Study Shows Significant Link Between Income and University Application Rates

TORONTO, Sept. 16 /CNW/ - Students in low income neighbourhoods are 13 per cent less likely to apply to university than those in high income neighbourhoods according to a report released today by the Higher Education Quality Council of Ontario (HEQCO). The study found that the gap in application rates over the last decade has remained relatively constant and perhaps has increased slightly. The report attributes this to the deregulation of tuition rates in the 1990s and scholarships based primarily on entry grades.

"This report puts concrete numbers behind what many in the field have long said - that family income plays a significant role in determining who applies to university," said Dr. Ken Norrie, vice-president of research for the HEQCO. "This is important information that will help guide government and postsecondary institutions in ensuring opportunity for all of our young people."

The study, University Participation and Income Differences: An Analysis of Applications by Ontario Secondary School Students, produced by McMaster University professors Martin D. Dooley, A. Abigail Payne and A. Leslie Robb and funded by HEQCO also found that living in a rural area reduces the likelihood of university application. Being close to a university was found to lead to higher application rates along with attending a school with higher level performance on the grade 9 math EQAO test results. Application rates are also slightly higher for students attending Catholic schools along with areas with a large East Asian population.

The study looks at students applying to university from publicly funded English secondary schools in Ontario from 1995 to 2005 along with socio-economic characteristics found in the Censuses from Statistics Canada from 1991 to 2006.

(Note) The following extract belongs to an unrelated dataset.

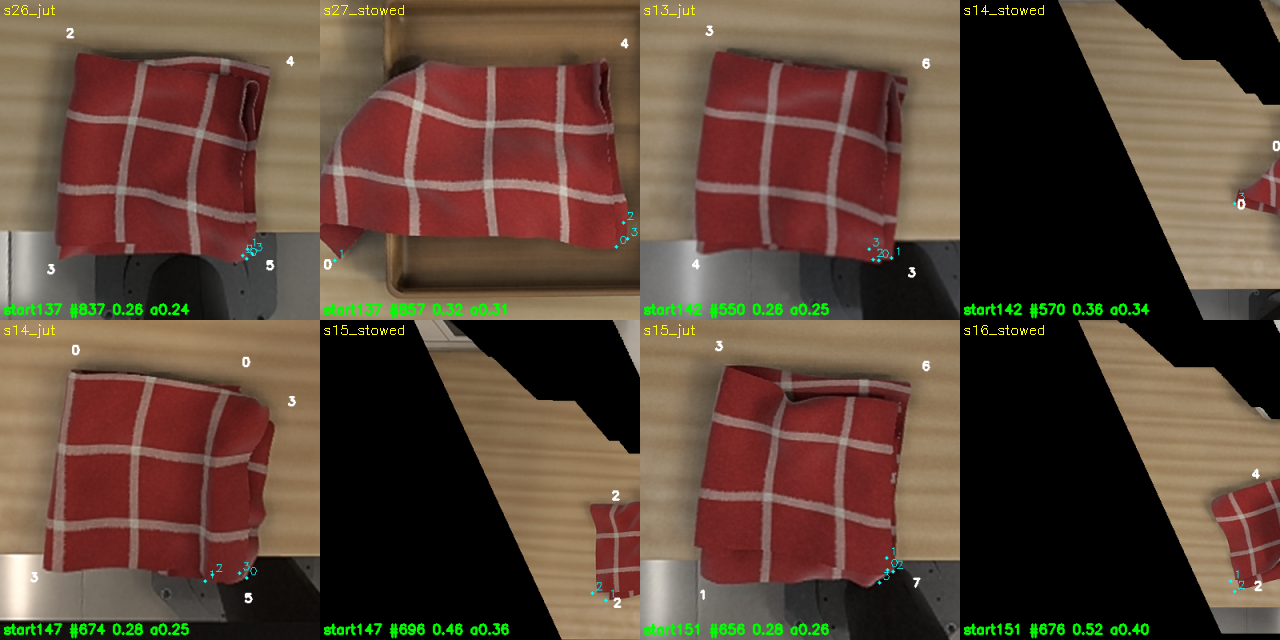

About the Higher Education Quality Council of Ontario

The Higher Education Quality Council of Ontario is an arm's-length agency of the Government of Ontario dedicated to ensuring the continued improvement of the postsecondary education system in Ontario. The Council was created through the Higher Education Quality Council of Ontario Act, 2005. It is mandated to conduct research, evaluate the postsecondary education system, and provide policy recommendations to the Minister of Training, Colleges and Universities with a view to enhance the quality, access, and accountability of Ontario's higher education system.